The state wants a judge to block Amazon's anticompetitive agreements and prohibit the company from entering into and enforcing contracts that harm price competition. It also wants the court to require Amazon to notify vendors that it does not require sellers to offer prices on par with off-Amazon prices, appoint a court-approved monitor to ensure Amazon’s compliance, order Amazon to pay damages to compensate consumers for harms suffered from increased prices, and make the company return its profits from these agreements and pay penalties “to serve as a deterrent to other companies contemplating similar actions.”

An Amazon spokesperson noted in an email that California's lawsuit resembles one that was recently dismissed.

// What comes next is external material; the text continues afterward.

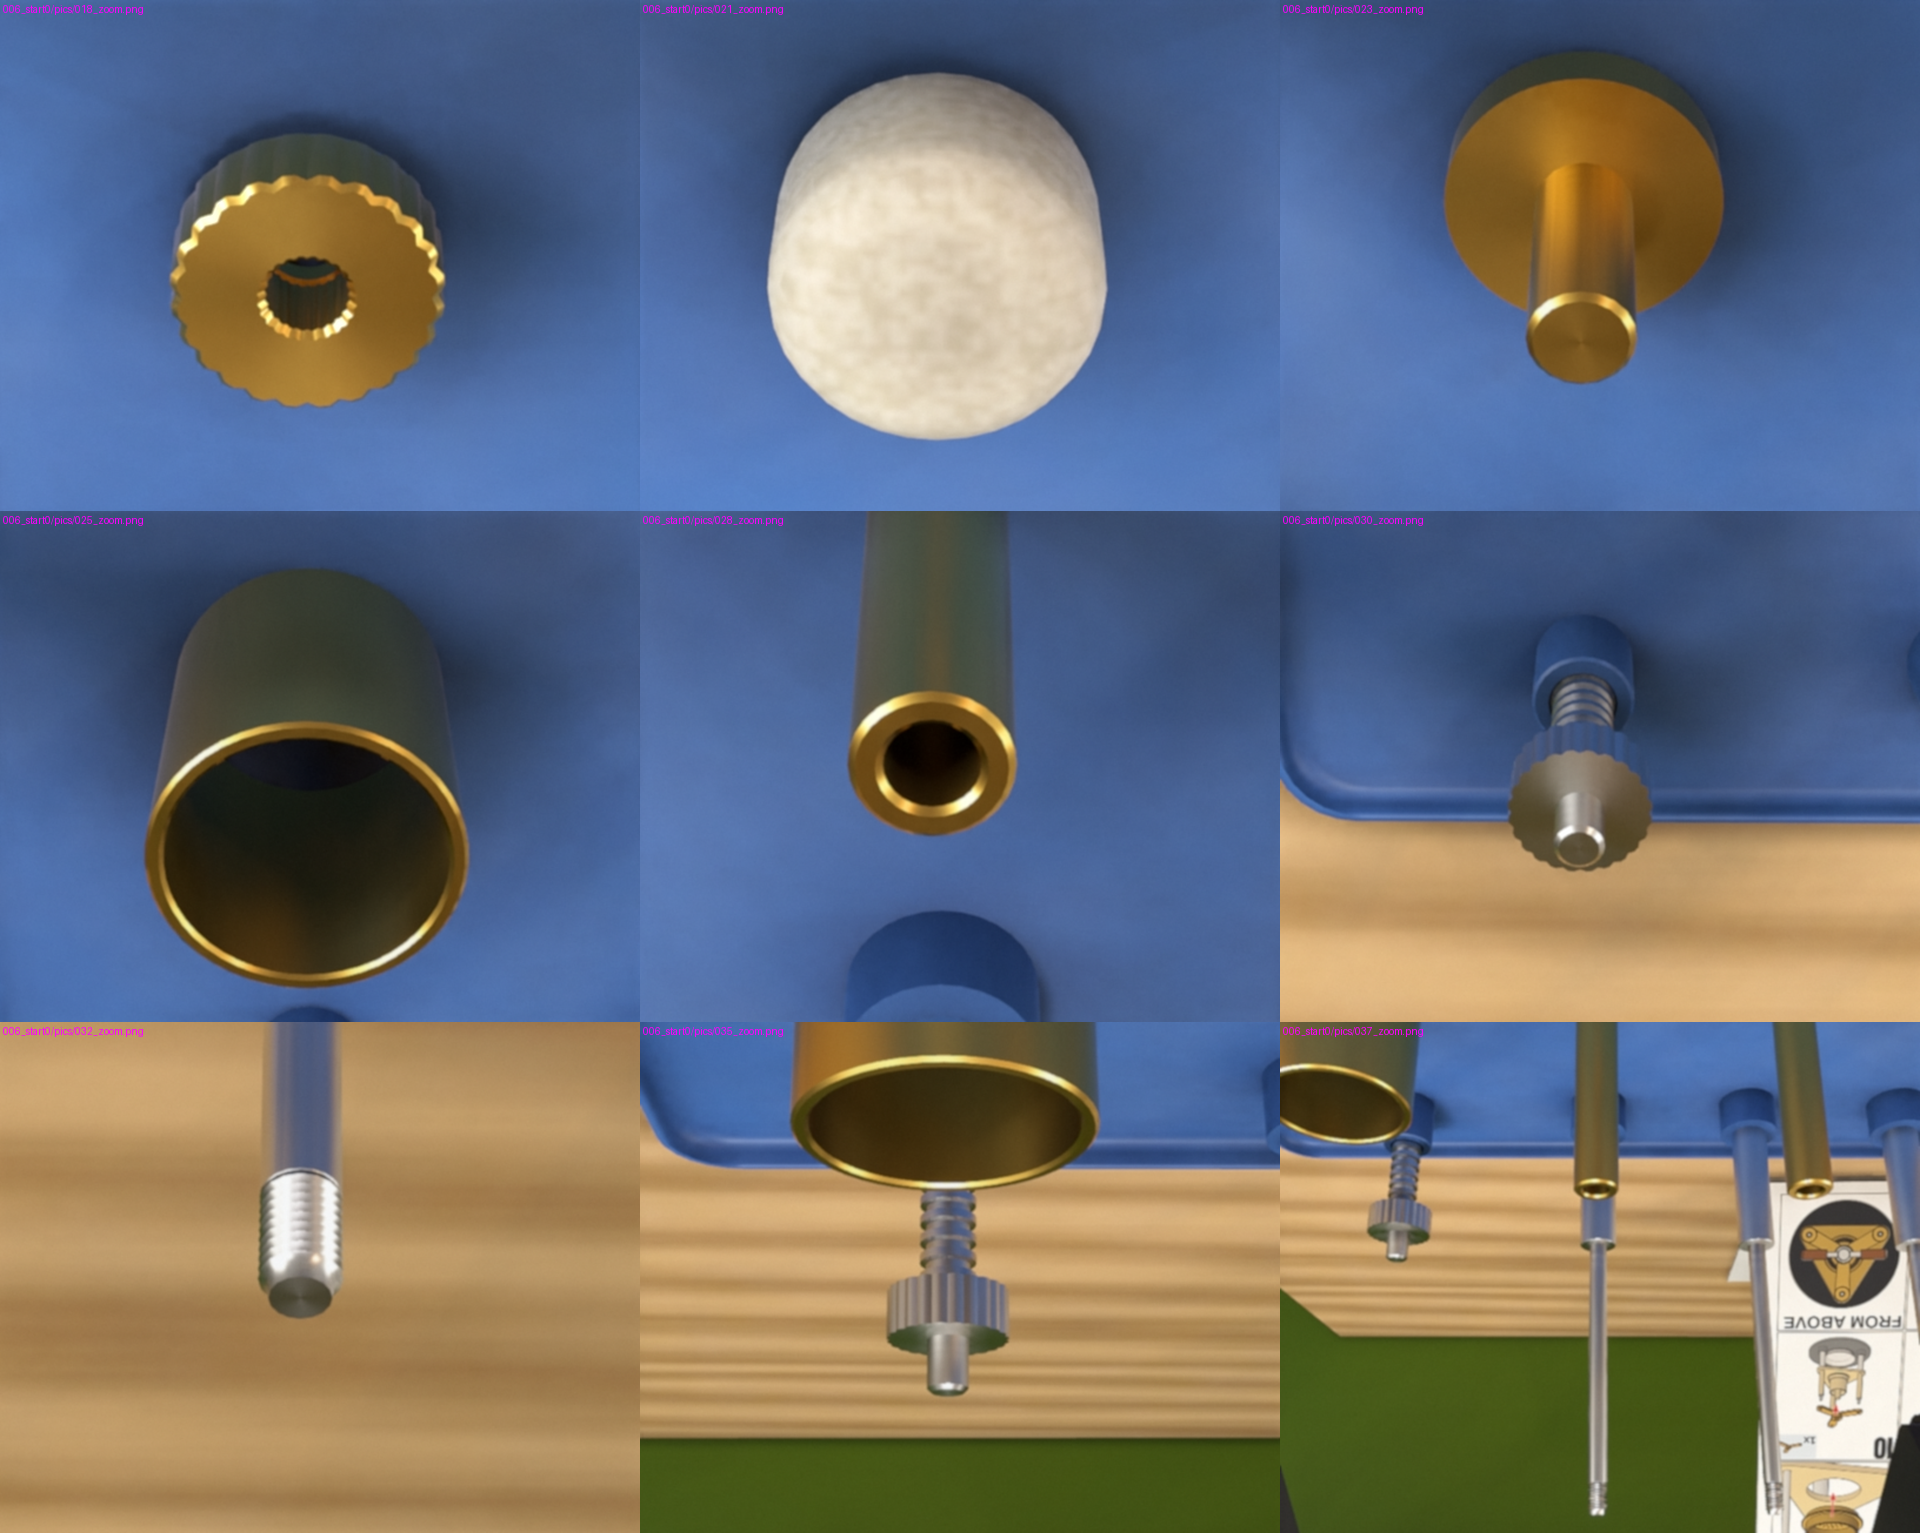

"Similar to the D.C. attorney general — whose complaint was dismissed by the courts — the California attorney general has it exactly backwards. Sellers set their own prices for the products they offer in our store. Amazon takes pride in the fact that we offer low prices across the broadest selection, and like any store we reserve the right not to highlight offers to customers that are not priced competitively.

"The relief the AG seeks would force Amazon to feature higher prices to customers, oddly going against core objectives of antitrust law. We hope that the California court will reach the same conclusion as the D.C. court and dismiss this lawsuit promptly."

Thomas Jeitschko, professor of economics in antitrust and consumer protection at Michigan State University, said in an interview Wednesday that this kind of case becomes complicated for antitrust litigation due to the type of business Amazon is.

"Amazon is what we call a platform, and essentially a venue that brings together two sides of the market,” he said, referring to sellers and consumers. “That raises some complicated issues in consumer protection, and in antitrust sometimes traditional analyses don't work so well.” 

He said Amazon could argue this is part of the service they deliver, and that they need control of the terms under which people can interact with each other on these platforms. But he said the state may argue Amazon is trying to control behaviors outside their platform.

“A lot of these new marketplaces are things that don’t always map into our traditional model of competition, because some of them have aspects where being big is actually pro-competitive,” he said. “That’s when it becomes a question of, how do you preserve those inherent benefits you have, without the market power that has been implied being abused by others?”